A Bloomberg article looked at a proposal by the European Union for how this might be accomplished.
Regular readers know that so long as financial regulators continue to perform and publish the results of stress tests, governments have a moral obligation to bailout investors for any solvency related losses.
The most recent example of this was Dexia Bank passing the European stress tests earlier this year and now having to be nationalized by the French and Belgium governments.
This blog has long said that the only way to make investors take on the responsibility for bank solvency risk is by requiring the banks to provide ultra transparency. By disclosing each bank's current asset, liability and off-balance sheet exposure details, market participants can assess the risk of each bank.
With the ability to assess the risk of an investment in a bank comes the responsibility for accepting all gains and losses on that investment.
This blog has said that the way to manage the transition is for governments to continue to guarantee all investors from solvency risk until a bank has been providing market participants with ultra transparency for 6 months.
After this time, market participants will have been able to assess the risk of the bank and should be held responsible for all gains or losses. This will apply to all new securities issued by the bank after the 6 month mark.

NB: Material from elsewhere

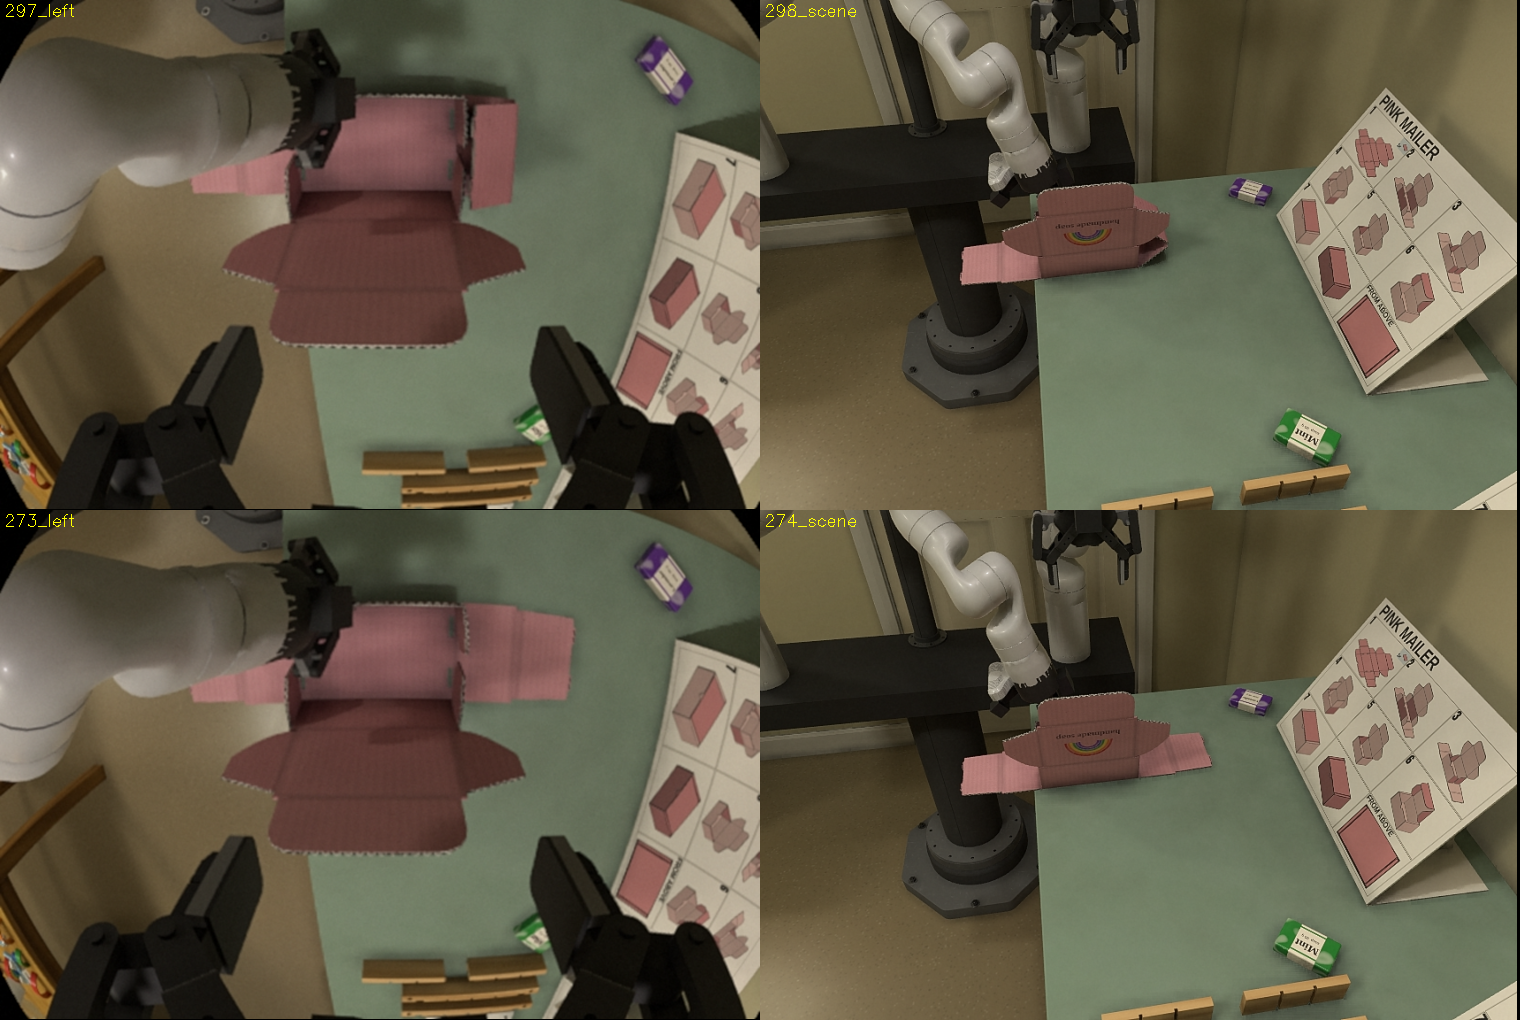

The European Union may exempt bank debt issued before 2013 from proposals forcing investors to take losses at failing lenders, said a person familiar with the plan.... Michel Barnier, the EU’s financial services chief, has promised to propose draft rules to end the need for taxpayer bailouts of failing banks. ...
“From a funding point of view it brings two words to mind -- cliff effect,” Bob Penn, financial regulation partner at Allen & Overy LLP, said in a telephone interview in London today.
“There’ll be swathes of bank-funding issuance and then it will fall off a cliff” when the so-called bail-in rules are implemented.
Under draft proposals obtained by Bloomberg News, holders of long-term unsecured senior debt in a collapsing bank would be first in line to take losses once a lender’s capital and other subordinated debt is exhausted. Long-term bonds would be those with a maturity of more than one year....
Short-term debt, with a less than one-year maturity, and derivatives should only be written down by regulators as a last resort if losses from longer-term debt aren’t “sufficient to restore the capital of the institution and enable it to operate as a going concern,” according to the draft.
“Exempting short-term debt and derivatives may be justifiable, but this would increase the use of systemically risky derivatives and excessive levels of short-term debt that contributed to the ongoing crisis,” said Sony Kapoor, managing director of policy advisory firm Re-Define.
Taxing them “may help alleviate some of these distortions.”
Regulators would also have the power to forcibly convert a bank’s bonds into ordinary shares, according to the draft.
Authorities could intervene to impose losses if a bank was “likely, in the near future,” to breach its minimum required capital levels, or be unable to meet its obligations to creditors, according to the EU document.
There is a “growing acceptance on the part of regulators” that the wind-down plans “have to be implemented in a way which does not overly conflict with the ability of financial institutions to refinance themselves in the near-term,” Richard Reid, research director for the International Centre for Financial Regulation, said in an e-mail....
Efforts amid the debt crisis to force investors to share in bailout costs have roiled markets and sparked disputes among policy makers.
Last week, German Finance Minister Wolfgang Schaeuble suggested European governments may ease provisions in a planned permanent rescue fund requiring bondholders to share losses in sovereign bailouts.
Other parts of the commission plans include giving regulators the power to force healthy banks to sell off parts of their business so that they could be wound up in a crisis. This process is known as bank “resolution.”
“We need to put resolution regimes in place for every type of institution,” Paul Tucker, deputy governor of the Bank of England, told reporters at a Financial Policy Committee press conference in London today....
EU leaders last month agreed to offer their banks temporary guarantees on their debt issuance as part of a package of measures to restore confidence in lenders.
Finance ministers agreed yesterday to coordinate the national guarantee programs, while rejecting proposals to pool them.